NEW YORK -- To do something historic, you need a few little miracles. This certainly qualified.

Ryan Howard taking Josh Edgin deep is at least a small miracle, if not even some class of sorcery. Edgin, who had dominated left-handed hitters all year long, should have overmatched Howard, who was hitting .163 against lefties in 2012 before the ninth inning.

Instead, Howard launched a missile that may currently be soaring somewhere over Connecticut, Jonathan Papelbon closed it out, and the Phillies gave their long-shot playoff hopes a needed boost.

They didn't actually get closer to the second National League Wild Card spot, since the Cardinals won to maintain their lead in the race. But they passed the Pirates, stayed ahead of the D-backs, gained ground on the Dodgers and kept pace with the Cards and Brewers. It was a badly needed win, and the kind of win that allows you to dream a little bit.

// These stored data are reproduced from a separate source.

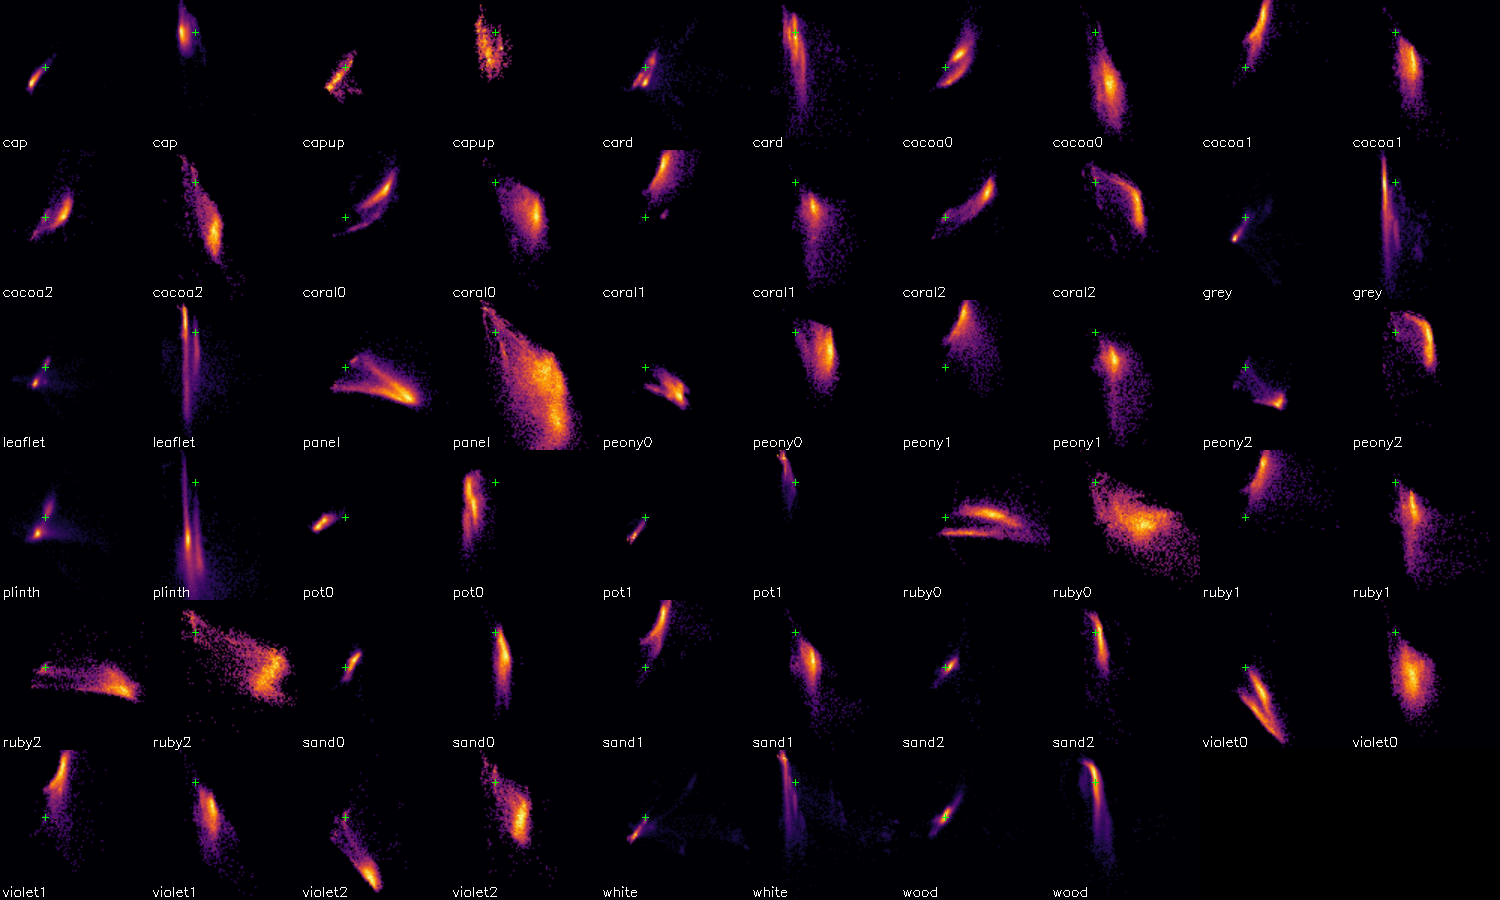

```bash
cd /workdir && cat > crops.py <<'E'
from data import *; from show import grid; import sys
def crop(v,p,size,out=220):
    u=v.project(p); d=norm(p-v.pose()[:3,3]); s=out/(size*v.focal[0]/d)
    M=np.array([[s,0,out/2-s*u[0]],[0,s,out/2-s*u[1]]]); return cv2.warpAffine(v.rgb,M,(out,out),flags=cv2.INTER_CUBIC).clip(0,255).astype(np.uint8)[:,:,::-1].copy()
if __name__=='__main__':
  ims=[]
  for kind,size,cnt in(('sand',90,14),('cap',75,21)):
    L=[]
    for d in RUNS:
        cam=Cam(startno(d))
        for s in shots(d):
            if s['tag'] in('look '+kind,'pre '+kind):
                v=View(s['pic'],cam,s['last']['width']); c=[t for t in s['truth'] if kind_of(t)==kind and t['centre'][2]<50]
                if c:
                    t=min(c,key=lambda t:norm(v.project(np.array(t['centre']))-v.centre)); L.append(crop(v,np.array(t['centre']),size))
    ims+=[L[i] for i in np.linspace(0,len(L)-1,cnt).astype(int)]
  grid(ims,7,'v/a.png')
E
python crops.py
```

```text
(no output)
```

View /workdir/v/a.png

Or at least, it allows fans to dream a little bit. Phillies players seem to have little interest in scoreboard watching, even after gaining nine games on a playoff spot since July 30.

"I don't know if we really look at it as being in the race," said starter Cole Hamels. "For us, if we want to be in the race, we just have to take care of business one game at a time. We can't look at the situation [as] we're in it, we're fighting every single day and hoping that teams are going to lose."

That's not pessimism so much as it's realism. It's perfectly reasonable to be measured about Philadelphia's chances. Even with the win, the website CoolStandings.com still rates the Phils as having only a 1.4 percent chance of making the postseason.

Besides, this very Phillies team has already shown the limited value of momentum in baseball. They took a seven-game winning streak on the road to Houston over the weekend, and left the series with the last-place Astros having lost three out of four. Reality can be very unkind in baseball.

But with all of that said, it's sure better to have won this one than to have lost it.

And this would have been the kind of loss that thoroughly deflates a team. The Phillies got six very strong innings from Hamels, but they were stifled by rookie Matt Harvey. It would have been the fourth loss in six games on a road trip that was supposed to be their ticket back into the thick of the race.

It wasn't a loss, though, thanks to Howard and Chase Utley, as well as three shutout innings from five relievers. After the first two batters of the ninth struck out against Edgin, Utley worked a walk. That brought up Howard.

Edgin, 25 and a rookie himself, had held lefties to a .132 batting average. Utley's walk was the fourth he'd allowed to a lefty against 18 strikeouts, and he'd permitted exactly one homer in 59 plate appearances against left-handed hitters.

Howard, meanwhile, had been slumping against everyone but especially southpaws. Howard hadn't gone deep against anyone in September, and had three homers against left-handers all year. He had been 3-for-35 against same-side pitchers since late August.

But after a get-me-over slider, he left a fastball up and over the middle of the plate. Howard cocked, loaded and unleashed a furious swing on the misplaced heater, and richocheted the ball off the second deck of Citi Field's right-field stands.

"I blacked out, I guess," Howard joked. "I need to black out more often. ... It felt real short, real quick to the ball, and that's the swing that I want to try and duplicate."

It's entirely possible that the blast, the comeback, the win all end up meaning nothing in the grand scheme. It's possible that it was the last gasp of a champion, and that the five-time reigning kings of the NL East fade from here.

But if they do get in... if they do work that magic... you can be sure that Wednesday night will be celebrated for quite some time to come among the Phillies faithful.

"I think we all know what's at stake," Howard said. "I think we're just taking it, the cliché, one game at a time. That's all you can look at. We're not trying to get ahead of ourselves. We know that if we take care of our business, which is going out there and trying to win the game today, then you hopefully let the rest of it just fall in place."